I think @Lensing has a good point, and I think there needs to be a distinction between a message you as reader/viewer project onto a work and a message that an artist is intending to express.
Since you brought up movies, I want to bring up the movie STALKER by Andrei Tarkovsky, a film in which the director himself has brought up multiple times is meaningless in regard to the idea that Tarkovsky likely never placed a 1:1 meaning onto anything in his films and often preferred if the audience found their own meaning. Yet, it is a deeply moving movie for those who connect to it that spawns continual debate over its overarching message - whether the importance of faith, freedom or a myriad of other things. Often, it simply boils down to whichever of the four characters in the movie a person happens to connect with. It's undeniable that Tarkovsky is a highly intentional filmmaker, possibly due to his background as a photographer. So, something must be going on here.
It is possible for a film like STALKER to still have a message that wasn't intended or expressed if it was simply evoked. It has been claimed that STALKER is nothing more than an exploration of humanity that neither affirms nor condemns any of its characters' philosophies. Yet, by the deliberately long, hypnotizing takes of the film, the movie becomes a mirror. The viewer loses themselves in the movie and see themselves reflected back.
I think the book the movie was based on, Roadside Picnic, is another great example of this. A capstone novel on the life work of Arkady and Boris Strugatsky it's arguable that the book was largely exploring the feeling of the soviet people about the collapse of the Soviet Union and what happens next. I think many readers are surprised by the ending because the brothers don't give an answer. In the only way I can describe the end without spoiling it, the book simply ends with a man desperately wishing for answers. Leaving, at least for me, a feeling of everything and nothing having happened over the course of the book.

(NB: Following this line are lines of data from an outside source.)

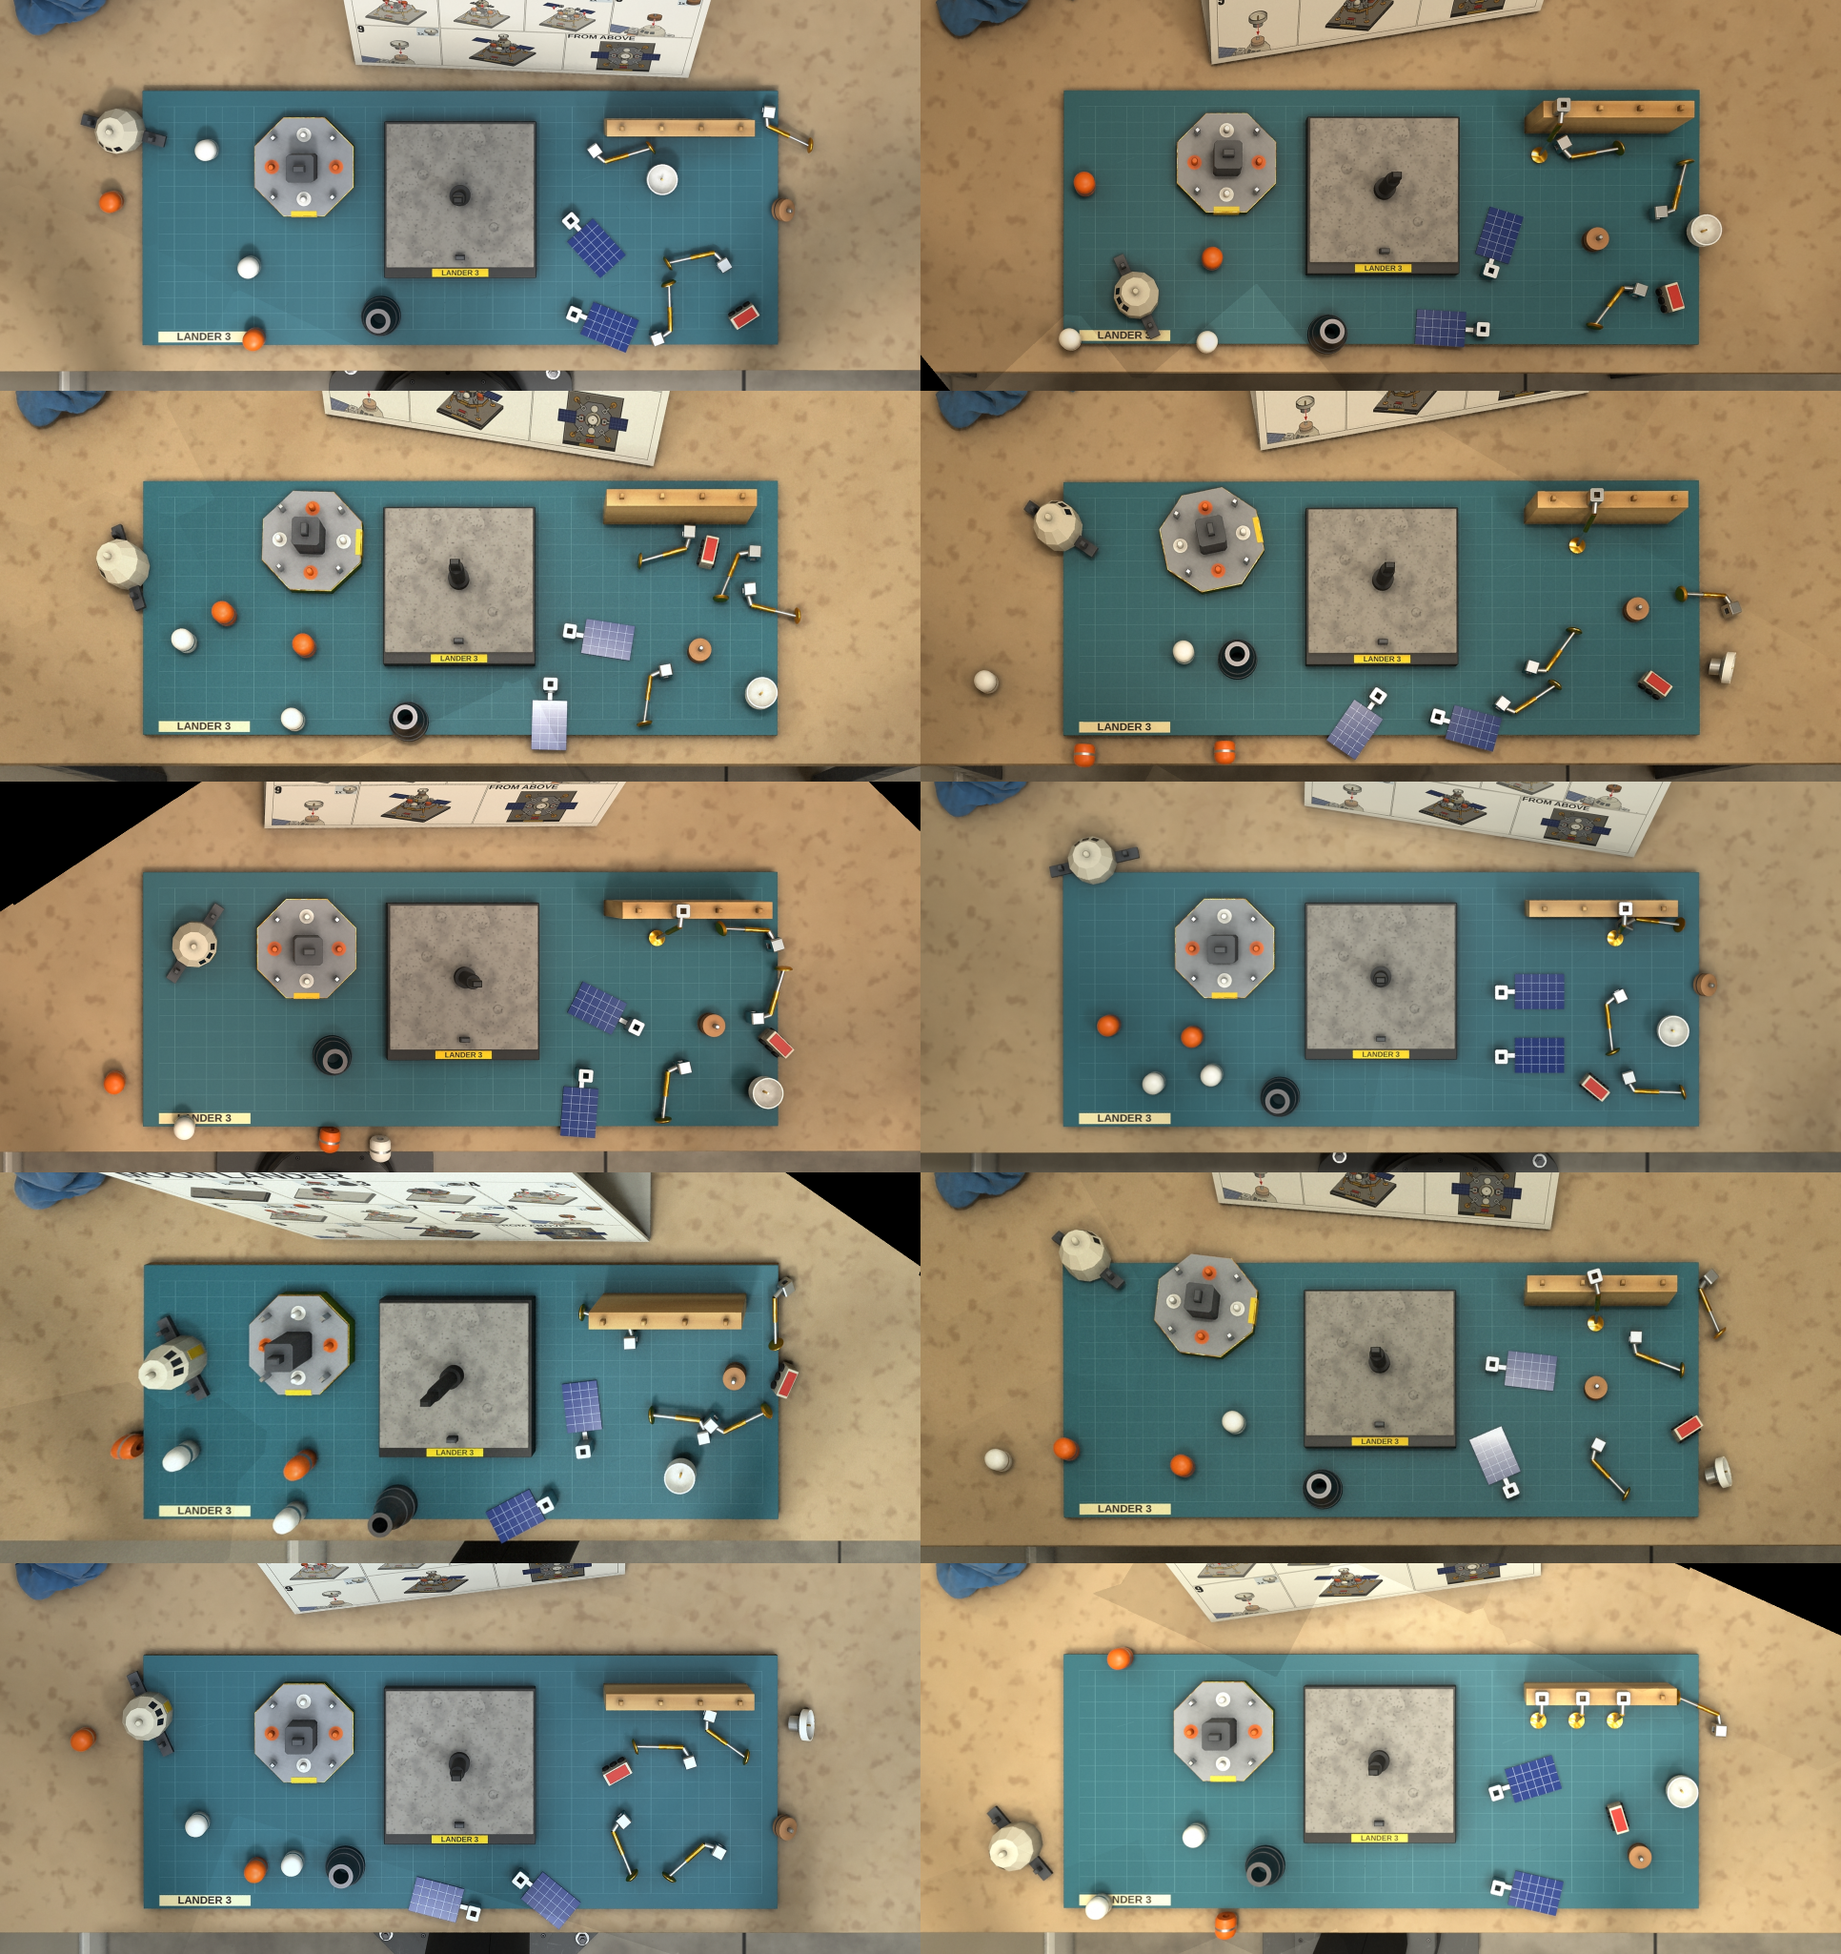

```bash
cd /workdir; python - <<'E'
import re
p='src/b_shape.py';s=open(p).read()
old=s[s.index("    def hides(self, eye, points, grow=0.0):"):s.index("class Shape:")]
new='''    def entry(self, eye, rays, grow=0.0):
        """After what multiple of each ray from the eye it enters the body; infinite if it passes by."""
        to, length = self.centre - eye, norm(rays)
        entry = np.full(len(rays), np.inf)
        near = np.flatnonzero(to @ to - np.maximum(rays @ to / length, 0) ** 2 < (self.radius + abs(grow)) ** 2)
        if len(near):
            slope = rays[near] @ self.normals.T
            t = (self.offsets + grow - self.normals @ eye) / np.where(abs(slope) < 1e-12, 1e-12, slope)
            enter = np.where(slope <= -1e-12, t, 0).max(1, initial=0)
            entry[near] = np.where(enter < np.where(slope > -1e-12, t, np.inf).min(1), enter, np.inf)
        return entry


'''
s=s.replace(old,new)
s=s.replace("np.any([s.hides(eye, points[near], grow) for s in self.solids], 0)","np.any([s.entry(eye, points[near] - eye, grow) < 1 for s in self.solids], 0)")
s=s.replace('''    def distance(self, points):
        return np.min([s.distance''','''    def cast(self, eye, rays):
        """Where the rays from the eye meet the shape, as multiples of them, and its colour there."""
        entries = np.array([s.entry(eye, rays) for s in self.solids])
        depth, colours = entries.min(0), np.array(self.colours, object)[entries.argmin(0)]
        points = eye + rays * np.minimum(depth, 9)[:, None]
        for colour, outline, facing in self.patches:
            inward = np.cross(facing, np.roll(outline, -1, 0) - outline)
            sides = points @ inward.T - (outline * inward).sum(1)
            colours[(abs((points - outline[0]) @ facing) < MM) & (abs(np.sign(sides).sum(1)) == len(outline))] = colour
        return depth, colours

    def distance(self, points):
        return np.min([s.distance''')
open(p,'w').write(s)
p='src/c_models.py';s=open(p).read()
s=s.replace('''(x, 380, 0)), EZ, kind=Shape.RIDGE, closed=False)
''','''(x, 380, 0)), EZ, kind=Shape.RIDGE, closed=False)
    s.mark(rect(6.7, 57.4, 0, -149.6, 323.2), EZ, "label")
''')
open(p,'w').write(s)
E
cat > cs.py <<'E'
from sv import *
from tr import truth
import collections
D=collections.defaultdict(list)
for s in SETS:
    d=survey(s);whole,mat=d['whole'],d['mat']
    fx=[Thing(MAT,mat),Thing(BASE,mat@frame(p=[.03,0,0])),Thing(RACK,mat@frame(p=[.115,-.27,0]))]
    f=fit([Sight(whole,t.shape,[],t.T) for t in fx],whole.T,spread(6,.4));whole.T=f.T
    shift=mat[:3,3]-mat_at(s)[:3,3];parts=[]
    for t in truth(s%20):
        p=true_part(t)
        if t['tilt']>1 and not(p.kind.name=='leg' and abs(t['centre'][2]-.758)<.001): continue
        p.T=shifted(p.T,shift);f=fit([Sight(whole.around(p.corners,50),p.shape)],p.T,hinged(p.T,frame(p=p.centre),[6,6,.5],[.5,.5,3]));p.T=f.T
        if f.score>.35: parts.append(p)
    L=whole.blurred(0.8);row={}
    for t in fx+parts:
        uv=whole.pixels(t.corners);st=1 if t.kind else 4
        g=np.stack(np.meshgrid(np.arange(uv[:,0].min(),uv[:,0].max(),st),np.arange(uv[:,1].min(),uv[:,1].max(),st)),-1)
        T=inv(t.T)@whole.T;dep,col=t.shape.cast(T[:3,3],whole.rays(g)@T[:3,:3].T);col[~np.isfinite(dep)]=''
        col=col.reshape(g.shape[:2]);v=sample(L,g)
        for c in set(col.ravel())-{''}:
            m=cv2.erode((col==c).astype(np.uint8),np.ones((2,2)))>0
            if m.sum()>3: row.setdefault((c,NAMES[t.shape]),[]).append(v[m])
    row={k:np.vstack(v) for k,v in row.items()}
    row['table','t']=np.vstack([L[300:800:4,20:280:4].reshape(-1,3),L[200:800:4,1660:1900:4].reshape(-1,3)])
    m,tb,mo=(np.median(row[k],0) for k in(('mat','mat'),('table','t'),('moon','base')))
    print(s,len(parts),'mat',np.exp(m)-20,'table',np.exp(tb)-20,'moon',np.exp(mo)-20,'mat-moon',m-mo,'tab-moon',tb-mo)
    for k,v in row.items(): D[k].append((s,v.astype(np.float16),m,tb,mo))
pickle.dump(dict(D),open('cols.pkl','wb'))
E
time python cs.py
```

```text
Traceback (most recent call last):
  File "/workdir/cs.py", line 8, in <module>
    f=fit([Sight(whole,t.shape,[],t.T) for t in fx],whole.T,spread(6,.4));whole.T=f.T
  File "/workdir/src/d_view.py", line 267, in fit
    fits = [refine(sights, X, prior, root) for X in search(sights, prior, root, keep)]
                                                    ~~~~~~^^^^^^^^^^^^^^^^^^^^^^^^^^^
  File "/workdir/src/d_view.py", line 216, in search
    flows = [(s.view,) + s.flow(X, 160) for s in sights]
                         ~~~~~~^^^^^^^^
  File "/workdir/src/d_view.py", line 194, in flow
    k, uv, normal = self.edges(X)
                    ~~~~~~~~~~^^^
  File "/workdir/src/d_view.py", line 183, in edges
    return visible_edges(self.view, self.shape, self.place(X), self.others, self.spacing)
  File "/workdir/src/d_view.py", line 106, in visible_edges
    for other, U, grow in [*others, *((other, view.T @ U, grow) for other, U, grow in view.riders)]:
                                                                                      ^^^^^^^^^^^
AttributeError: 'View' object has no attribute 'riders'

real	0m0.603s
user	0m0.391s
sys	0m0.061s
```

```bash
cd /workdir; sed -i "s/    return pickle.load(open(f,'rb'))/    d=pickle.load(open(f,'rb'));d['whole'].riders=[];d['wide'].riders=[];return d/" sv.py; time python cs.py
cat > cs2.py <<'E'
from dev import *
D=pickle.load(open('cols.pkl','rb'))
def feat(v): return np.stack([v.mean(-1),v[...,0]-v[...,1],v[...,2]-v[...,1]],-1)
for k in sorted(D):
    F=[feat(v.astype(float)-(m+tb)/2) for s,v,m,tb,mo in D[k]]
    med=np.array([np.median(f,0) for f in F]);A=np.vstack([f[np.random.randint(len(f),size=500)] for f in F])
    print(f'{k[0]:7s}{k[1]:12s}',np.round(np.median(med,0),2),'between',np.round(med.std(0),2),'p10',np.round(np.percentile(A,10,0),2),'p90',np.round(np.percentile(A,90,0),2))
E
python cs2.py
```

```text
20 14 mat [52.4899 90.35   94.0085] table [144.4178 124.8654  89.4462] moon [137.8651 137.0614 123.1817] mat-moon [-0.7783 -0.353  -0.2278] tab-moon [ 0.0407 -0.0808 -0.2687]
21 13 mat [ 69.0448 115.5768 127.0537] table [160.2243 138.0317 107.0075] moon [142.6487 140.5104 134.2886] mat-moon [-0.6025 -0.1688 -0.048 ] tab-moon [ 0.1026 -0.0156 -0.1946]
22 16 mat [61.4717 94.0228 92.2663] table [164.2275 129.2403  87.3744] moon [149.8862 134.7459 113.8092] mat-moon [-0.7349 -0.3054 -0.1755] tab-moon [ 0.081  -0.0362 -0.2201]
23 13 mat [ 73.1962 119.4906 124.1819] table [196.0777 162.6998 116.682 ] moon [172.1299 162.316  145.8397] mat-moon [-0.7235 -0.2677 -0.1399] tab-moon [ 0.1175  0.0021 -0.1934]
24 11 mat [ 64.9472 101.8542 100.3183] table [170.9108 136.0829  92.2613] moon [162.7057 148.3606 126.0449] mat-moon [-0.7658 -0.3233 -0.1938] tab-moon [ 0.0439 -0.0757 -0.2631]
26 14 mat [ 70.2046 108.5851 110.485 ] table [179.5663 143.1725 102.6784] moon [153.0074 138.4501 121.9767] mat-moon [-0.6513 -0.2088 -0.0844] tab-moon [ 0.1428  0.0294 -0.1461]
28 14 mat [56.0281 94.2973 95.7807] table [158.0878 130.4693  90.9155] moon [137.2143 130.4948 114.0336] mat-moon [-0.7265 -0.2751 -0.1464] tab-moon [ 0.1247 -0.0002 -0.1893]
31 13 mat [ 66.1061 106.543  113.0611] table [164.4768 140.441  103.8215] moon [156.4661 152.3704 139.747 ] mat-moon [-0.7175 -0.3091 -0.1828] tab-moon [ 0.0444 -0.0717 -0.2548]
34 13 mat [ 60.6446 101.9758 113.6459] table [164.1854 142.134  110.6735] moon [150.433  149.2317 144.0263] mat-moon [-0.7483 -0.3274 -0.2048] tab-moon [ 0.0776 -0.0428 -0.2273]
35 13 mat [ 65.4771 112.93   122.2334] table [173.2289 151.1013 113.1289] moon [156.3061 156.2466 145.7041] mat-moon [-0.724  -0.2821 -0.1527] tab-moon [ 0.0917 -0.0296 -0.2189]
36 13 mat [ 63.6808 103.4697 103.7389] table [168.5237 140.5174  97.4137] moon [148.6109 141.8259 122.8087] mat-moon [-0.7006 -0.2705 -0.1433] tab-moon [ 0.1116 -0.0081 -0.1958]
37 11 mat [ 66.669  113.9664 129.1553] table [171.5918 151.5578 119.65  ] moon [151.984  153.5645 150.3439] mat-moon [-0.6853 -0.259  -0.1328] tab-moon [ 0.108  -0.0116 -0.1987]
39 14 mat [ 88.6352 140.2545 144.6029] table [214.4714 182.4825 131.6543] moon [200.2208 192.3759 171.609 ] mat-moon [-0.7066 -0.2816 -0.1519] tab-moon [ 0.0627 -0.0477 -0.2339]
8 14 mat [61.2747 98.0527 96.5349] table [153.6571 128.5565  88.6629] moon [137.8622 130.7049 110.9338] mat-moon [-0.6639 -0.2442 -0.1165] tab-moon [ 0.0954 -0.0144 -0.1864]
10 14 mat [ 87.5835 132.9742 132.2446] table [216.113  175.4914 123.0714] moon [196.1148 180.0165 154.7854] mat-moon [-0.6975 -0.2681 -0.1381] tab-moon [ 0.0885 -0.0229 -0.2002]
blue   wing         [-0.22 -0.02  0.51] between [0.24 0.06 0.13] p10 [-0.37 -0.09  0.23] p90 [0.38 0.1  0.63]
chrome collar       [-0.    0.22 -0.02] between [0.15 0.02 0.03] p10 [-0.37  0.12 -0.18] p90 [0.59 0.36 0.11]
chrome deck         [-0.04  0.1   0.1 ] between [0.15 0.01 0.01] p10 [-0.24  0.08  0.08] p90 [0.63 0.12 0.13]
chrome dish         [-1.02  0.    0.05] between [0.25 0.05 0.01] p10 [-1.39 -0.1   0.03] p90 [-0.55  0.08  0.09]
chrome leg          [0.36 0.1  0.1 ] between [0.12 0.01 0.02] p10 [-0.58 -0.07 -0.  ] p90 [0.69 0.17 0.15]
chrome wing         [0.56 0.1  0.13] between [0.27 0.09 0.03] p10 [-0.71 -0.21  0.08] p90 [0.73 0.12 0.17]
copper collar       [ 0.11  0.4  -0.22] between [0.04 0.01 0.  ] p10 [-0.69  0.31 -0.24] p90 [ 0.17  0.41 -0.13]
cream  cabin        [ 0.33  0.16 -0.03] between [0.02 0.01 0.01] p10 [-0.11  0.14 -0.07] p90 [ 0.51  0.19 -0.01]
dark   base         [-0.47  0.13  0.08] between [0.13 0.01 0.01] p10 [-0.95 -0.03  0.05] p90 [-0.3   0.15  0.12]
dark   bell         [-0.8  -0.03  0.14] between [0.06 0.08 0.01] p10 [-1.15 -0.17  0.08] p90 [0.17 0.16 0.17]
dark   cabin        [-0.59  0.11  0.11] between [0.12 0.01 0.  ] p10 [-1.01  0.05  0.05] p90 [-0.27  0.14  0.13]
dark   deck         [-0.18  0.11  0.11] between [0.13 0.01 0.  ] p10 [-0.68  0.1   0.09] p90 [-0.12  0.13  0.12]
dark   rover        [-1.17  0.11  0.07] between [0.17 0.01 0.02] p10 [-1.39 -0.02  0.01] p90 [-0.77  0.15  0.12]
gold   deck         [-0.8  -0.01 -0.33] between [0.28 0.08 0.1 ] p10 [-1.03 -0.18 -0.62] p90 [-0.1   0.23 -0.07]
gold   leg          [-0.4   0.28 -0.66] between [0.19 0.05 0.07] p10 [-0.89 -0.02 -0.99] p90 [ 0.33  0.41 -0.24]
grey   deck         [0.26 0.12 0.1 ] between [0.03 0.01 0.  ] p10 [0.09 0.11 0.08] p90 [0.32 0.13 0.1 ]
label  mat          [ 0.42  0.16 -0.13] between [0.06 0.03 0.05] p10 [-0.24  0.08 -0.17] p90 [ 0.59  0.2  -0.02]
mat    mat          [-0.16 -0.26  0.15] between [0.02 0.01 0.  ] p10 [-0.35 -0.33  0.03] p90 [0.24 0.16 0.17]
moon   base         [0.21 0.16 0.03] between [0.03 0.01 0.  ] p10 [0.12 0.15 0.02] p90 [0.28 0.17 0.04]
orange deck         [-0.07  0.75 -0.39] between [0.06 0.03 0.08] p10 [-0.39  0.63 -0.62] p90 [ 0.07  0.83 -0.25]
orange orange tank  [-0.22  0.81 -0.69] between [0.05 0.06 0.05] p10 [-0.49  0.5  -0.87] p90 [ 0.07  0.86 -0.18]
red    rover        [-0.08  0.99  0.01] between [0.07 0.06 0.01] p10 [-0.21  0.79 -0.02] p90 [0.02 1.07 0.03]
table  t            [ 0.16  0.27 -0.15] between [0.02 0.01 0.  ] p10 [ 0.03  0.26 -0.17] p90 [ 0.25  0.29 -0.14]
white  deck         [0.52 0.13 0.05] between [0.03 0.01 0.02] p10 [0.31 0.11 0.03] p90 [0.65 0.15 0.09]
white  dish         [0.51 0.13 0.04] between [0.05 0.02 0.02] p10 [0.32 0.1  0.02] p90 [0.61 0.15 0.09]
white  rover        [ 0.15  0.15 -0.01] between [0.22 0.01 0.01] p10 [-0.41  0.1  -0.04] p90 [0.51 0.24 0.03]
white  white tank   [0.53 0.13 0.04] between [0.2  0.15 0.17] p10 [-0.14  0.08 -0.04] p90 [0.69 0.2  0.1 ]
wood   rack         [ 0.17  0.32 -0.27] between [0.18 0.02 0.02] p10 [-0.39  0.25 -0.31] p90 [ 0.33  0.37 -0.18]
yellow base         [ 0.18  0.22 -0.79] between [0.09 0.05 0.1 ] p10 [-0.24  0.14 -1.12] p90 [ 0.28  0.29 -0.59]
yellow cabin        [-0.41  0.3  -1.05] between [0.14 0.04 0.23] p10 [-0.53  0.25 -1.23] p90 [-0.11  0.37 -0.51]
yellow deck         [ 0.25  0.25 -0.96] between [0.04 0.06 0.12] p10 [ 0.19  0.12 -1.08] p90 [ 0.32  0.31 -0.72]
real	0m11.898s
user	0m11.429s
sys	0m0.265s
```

I've never liked the philosophy that art of any sort 'needs' to mean something. Often, I find it leads to situations where the artists get so wrapped up in their own 'big ideas' that they forget their art. Why do we expect art to make sense when life seldomly does? I think a better philosophy is to intend your work to evoke something, whether a feeling, a message, whatever.
I've been very surprised about the things people take from my own work in my collection of shorts 'Letters from the Sleepless', but in the end, even if it wasn't quite what I may have originally intended - it still means I did my job.